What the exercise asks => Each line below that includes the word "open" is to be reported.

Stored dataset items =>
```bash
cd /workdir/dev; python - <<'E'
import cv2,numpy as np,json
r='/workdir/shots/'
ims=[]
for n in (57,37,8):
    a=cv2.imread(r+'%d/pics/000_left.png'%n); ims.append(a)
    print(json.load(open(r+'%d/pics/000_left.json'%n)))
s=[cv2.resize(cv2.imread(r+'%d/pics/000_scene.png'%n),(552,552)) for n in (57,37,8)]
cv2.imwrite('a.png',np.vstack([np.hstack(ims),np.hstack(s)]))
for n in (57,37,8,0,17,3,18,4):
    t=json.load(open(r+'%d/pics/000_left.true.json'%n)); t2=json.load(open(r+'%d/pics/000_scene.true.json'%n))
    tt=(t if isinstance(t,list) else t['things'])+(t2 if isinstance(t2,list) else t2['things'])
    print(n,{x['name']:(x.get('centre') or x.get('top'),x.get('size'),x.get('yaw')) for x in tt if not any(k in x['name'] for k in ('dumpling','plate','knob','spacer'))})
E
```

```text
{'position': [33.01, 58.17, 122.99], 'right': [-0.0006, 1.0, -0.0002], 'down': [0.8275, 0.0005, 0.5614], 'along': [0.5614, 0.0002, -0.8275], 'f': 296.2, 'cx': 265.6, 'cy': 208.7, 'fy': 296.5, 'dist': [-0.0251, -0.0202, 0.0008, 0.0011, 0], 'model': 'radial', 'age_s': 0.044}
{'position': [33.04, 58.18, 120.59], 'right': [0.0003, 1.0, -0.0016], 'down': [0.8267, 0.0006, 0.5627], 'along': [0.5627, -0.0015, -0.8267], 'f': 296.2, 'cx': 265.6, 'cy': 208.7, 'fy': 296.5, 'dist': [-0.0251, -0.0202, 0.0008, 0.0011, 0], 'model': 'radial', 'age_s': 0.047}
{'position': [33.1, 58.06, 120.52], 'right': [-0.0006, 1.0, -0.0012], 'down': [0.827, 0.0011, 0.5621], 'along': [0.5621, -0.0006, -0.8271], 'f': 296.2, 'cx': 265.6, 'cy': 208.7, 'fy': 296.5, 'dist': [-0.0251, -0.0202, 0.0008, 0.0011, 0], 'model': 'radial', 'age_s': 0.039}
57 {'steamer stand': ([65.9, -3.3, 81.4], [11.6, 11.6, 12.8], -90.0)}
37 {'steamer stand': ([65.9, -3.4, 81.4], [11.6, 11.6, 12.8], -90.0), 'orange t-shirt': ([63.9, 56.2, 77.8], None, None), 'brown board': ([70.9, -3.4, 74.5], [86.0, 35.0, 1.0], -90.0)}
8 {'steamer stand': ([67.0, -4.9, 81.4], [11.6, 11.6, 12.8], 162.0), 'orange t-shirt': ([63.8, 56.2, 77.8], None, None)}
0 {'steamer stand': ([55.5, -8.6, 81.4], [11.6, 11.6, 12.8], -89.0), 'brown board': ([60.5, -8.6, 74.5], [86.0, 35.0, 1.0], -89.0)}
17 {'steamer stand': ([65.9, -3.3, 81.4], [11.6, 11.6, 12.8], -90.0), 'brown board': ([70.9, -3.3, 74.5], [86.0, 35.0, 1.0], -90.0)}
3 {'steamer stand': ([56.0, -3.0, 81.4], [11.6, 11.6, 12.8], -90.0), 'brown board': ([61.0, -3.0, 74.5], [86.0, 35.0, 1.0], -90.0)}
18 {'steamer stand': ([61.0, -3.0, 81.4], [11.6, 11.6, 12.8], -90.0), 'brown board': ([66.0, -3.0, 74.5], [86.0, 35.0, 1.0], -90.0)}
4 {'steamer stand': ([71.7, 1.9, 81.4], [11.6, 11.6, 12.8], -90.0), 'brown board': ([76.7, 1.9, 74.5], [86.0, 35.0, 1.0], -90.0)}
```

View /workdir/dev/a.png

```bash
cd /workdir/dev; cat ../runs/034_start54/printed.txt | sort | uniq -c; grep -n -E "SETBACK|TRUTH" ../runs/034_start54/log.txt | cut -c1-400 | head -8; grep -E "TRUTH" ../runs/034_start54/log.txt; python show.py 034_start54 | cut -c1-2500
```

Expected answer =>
    print(json.load(open(r+'%d/pics/000_left.json'%n)))
    t=json.load(open(r+'%d/pics/000_left.true.json'%n)); t2=json.load(open(r+'%d/pics/000_scene.true.json'%n))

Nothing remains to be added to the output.